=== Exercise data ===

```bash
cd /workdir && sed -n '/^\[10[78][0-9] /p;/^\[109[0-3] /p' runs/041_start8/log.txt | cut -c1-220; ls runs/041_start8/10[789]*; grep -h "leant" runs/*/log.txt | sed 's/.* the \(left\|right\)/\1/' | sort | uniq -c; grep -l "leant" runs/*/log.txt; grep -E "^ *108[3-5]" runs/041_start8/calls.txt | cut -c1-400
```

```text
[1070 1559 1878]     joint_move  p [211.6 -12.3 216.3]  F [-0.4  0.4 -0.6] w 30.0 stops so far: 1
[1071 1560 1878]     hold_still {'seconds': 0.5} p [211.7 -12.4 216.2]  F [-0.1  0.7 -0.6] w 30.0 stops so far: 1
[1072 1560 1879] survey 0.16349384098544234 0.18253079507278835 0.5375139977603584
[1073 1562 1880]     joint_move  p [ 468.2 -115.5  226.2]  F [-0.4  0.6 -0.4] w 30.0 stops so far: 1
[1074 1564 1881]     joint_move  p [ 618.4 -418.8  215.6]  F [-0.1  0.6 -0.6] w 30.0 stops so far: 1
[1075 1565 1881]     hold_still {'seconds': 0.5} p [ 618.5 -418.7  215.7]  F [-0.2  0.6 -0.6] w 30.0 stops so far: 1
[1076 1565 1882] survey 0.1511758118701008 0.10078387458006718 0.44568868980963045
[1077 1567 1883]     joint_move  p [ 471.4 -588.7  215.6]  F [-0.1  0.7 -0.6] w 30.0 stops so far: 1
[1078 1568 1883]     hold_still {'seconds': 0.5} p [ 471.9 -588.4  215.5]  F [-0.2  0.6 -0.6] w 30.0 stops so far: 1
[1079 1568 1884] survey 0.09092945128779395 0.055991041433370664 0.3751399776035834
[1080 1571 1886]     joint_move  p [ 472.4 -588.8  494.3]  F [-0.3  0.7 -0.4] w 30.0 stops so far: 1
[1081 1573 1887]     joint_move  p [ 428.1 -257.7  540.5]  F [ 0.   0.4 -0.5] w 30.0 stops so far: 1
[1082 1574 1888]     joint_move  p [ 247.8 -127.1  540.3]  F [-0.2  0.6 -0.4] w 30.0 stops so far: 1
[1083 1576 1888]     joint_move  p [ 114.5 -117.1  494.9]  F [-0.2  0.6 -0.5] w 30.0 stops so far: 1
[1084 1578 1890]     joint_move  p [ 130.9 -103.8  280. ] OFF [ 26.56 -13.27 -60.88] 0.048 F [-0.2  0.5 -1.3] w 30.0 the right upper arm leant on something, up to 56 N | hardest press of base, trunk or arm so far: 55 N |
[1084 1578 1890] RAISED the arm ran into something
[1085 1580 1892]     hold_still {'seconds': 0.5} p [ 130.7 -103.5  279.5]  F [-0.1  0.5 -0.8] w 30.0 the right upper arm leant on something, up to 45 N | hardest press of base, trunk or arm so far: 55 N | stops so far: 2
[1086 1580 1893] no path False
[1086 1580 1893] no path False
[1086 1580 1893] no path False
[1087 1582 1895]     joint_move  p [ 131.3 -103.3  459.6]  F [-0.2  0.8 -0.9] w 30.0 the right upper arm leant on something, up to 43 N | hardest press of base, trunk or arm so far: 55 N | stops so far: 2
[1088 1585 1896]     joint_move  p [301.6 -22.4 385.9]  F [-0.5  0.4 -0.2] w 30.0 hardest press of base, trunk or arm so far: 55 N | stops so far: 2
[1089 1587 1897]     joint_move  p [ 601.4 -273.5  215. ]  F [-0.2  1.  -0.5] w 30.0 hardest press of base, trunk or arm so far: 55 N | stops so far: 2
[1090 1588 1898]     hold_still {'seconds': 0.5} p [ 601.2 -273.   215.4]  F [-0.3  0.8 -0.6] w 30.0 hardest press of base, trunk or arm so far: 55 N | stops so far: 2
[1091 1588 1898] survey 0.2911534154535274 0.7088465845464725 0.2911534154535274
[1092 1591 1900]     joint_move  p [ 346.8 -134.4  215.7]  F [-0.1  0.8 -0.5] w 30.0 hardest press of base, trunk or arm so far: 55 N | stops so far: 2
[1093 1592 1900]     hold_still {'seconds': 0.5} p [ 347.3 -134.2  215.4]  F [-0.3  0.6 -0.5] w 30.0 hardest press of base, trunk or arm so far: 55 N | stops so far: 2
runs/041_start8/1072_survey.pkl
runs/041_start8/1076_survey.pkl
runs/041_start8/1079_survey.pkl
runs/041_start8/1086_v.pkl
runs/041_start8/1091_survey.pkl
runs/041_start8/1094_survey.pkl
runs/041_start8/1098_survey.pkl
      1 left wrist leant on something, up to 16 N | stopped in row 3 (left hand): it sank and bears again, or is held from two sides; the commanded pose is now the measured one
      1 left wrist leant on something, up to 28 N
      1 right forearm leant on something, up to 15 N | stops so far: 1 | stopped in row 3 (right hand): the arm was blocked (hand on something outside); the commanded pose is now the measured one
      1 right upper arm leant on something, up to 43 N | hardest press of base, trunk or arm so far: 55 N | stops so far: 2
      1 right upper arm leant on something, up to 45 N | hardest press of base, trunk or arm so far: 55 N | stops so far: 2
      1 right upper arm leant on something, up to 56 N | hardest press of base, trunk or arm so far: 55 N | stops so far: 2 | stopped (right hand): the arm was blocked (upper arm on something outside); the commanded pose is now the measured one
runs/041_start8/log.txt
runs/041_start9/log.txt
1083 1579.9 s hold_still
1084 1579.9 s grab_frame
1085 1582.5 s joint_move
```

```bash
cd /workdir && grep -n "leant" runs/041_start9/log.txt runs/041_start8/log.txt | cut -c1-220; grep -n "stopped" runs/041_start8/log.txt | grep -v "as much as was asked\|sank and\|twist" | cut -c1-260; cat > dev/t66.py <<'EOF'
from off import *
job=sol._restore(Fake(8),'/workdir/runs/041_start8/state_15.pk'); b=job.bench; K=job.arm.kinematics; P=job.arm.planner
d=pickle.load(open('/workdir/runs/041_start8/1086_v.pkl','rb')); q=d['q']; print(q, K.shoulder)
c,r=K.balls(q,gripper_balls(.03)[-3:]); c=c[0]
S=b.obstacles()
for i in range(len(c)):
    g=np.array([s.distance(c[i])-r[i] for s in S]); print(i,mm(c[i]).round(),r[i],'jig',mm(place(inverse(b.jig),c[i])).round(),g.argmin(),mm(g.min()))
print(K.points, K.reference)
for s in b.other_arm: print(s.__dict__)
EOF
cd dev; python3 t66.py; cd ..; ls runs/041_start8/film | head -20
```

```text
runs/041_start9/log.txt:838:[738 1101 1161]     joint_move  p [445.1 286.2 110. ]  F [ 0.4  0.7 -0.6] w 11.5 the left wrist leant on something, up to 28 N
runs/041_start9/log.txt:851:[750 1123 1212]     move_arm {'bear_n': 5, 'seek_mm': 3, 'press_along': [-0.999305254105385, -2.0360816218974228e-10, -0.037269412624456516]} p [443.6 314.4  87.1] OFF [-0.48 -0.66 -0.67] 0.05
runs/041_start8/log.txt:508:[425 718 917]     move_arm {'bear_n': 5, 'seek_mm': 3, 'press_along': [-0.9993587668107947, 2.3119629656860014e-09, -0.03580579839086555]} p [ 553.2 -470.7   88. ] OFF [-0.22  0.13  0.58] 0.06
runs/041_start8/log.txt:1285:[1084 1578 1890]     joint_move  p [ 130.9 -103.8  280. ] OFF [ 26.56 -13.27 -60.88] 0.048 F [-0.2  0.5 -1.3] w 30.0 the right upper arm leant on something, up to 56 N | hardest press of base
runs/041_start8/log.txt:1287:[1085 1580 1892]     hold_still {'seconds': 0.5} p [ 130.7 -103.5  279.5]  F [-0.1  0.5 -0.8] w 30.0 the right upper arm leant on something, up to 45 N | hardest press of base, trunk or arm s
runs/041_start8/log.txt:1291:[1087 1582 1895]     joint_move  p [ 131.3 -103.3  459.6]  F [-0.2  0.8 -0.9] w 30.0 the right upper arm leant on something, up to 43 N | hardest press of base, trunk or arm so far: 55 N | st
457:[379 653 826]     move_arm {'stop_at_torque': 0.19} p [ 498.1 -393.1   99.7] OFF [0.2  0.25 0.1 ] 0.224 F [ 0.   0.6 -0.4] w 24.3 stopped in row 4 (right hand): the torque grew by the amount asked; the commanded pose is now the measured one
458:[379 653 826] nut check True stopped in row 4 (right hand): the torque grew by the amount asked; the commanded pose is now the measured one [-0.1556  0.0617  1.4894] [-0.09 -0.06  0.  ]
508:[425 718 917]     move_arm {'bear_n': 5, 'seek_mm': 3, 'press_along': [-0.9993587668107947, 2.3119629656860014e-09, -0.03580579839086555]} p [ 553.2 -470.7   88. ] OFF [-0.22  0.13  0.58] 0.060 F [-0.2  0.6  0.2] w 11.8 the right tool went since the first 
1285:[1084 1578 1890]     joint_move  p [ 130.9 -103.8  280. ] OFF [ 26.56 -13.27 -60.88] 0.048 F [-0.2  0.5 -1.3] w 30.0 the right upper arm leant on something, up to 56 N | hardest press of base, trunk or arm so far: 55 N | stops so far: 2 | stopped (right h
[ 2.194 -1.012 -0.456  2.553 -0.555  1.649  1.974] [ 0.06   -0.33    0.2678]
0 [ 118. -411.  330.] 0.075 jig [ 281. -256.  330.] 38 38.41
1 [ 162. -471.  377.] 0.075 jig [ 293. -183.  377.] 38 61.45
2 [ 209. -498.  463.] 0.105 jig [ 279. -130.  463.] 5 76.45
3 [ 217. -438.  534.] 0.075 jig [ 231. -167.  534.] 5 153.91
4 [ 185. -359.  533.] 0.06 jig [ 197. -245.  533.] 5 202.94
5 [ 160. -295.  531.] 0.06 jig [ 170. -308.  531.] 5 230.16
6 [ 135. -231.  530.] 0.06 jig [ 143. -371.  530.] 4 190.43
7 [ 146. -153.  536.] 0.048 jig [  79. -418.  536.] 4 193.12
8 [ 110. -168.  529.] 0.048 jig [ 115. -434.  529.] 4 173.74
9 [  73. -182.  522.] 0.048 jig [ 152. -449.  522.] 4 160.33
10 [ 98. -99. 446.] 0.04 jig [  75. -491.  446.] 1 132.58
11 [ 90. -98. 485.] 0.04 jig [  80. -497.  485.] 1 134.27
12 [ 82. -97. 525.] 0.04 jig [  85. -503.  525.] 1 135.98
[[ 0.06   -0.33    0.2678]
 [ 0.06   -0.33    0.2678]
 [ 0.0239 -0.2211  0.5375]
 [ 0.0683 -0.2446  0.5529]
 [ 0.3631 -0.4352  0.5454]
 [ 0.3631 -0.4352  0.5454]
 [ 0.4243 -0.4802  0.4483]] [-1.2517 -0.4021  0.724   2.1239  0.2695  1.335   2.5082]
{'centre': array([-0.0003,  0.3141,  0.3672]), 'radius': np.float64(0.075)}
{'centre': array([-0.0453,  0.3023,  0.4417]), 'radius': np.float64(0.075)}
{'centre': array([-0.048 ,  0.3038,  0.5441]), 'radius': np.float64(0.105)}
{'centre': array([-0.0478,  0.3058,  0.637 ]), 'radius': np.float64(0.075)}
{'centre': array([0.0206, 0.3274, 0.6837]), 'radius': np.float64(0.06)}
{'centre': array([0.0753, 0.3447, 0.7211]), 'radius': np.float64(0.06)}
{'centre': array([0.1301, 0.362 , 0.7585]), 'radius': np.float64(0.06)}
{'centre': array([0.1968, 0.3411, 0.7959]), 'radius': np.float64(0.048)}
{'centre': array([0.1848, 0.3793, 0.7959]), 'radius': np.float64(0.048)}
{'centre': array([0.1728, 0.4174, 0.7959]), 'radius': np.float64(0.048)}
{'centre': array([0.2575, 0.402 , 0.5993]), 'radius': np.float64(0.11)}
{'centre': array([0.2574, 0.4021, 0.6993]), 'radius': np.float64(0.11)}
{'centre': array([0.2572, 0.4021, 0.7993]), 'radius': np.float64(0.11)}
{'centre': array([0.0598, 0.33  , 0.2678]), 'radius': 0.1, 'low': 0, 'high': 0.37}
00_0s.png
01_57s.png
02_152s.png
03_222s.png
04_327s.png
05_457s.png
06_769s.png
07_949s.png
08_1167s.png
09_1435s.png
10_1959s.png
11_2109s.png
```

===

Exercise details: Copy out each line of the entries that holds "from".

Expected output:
      1 left wrist leant on something, up to 16 N | stopped in row 3 (left hand): it sank and bears again, or is held from two sides; the commanded pose is now the measured one
from off import *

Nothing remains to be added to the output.